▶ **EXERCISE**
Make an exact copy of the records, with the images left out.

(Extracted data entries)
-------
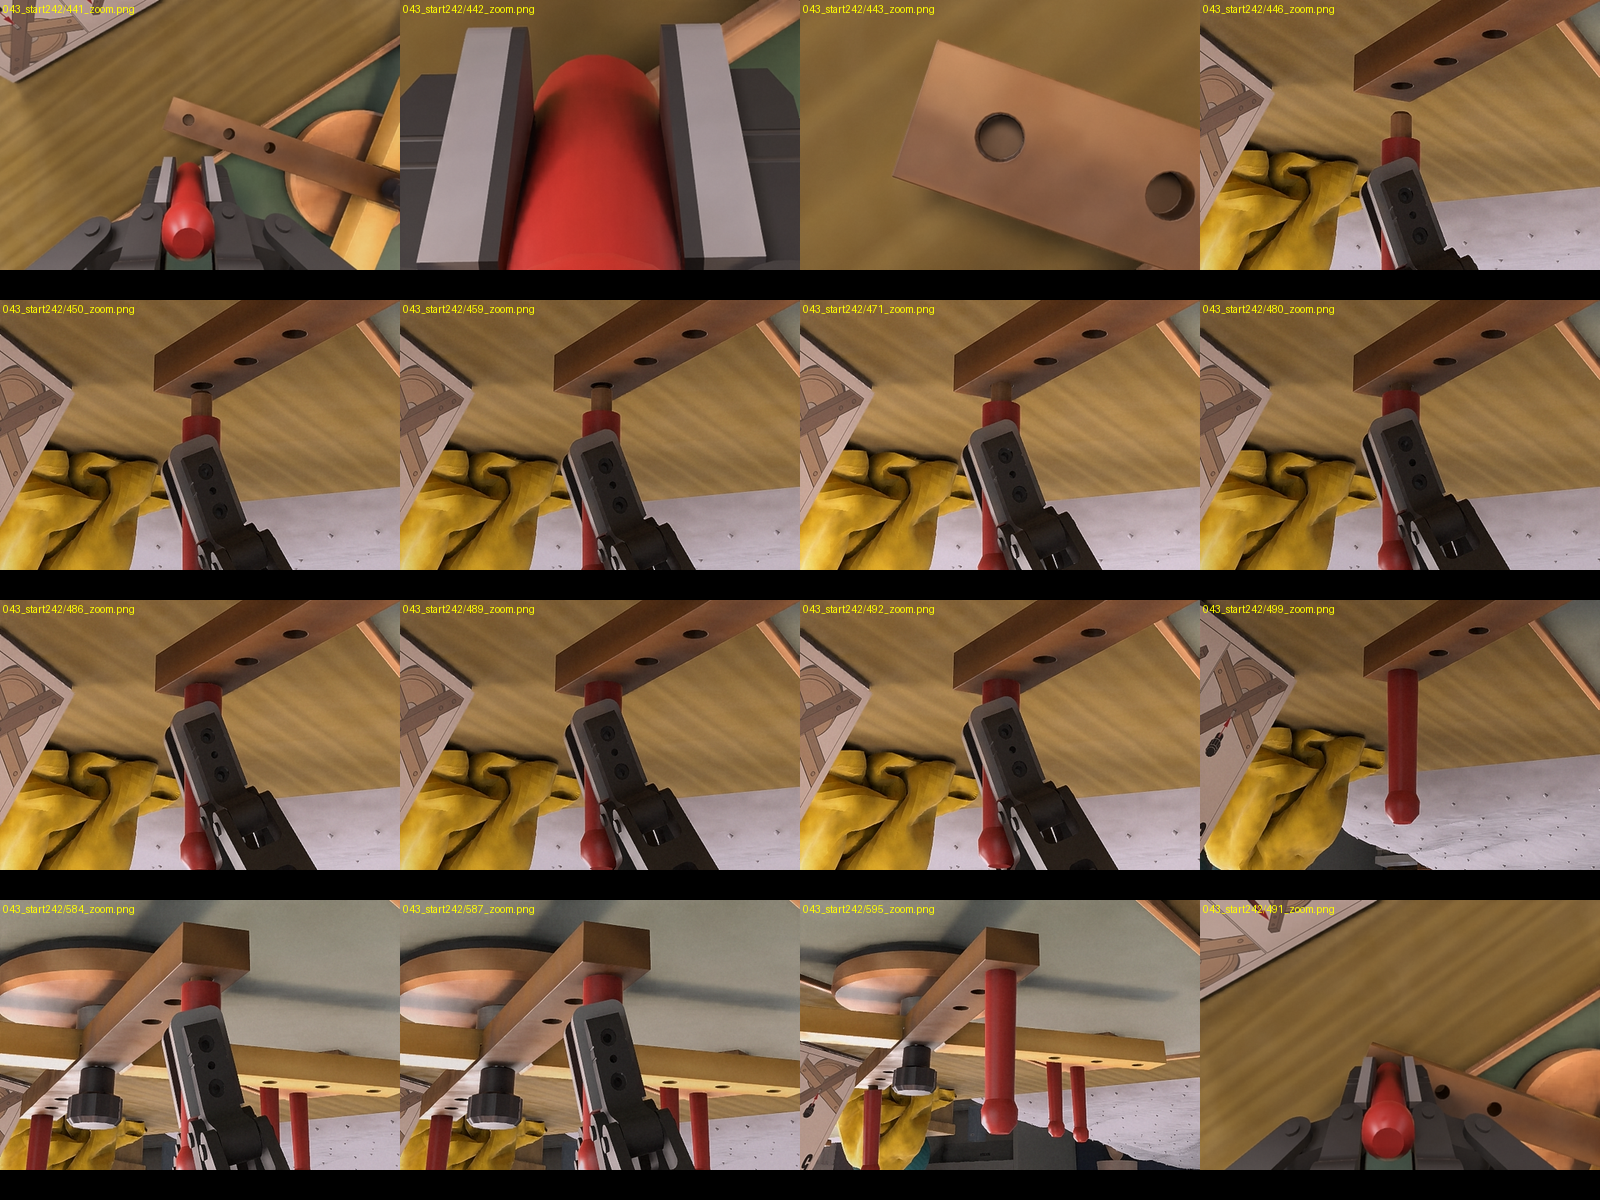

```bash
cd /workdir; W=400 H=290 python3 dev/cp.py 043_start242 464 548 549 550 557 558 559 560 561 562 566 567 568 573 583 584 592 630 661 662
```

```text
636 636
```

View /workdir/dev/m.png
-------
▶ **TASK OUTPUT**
```bash
cd /workdir; W=400 H=290 python3 dev/cp.py 043_start242 464 548 549 550 557 558 559 560 561 562 566 567 568 573 583 584 592 630 661 662
```

```text
636 636
```

View /workdir/dev/m.png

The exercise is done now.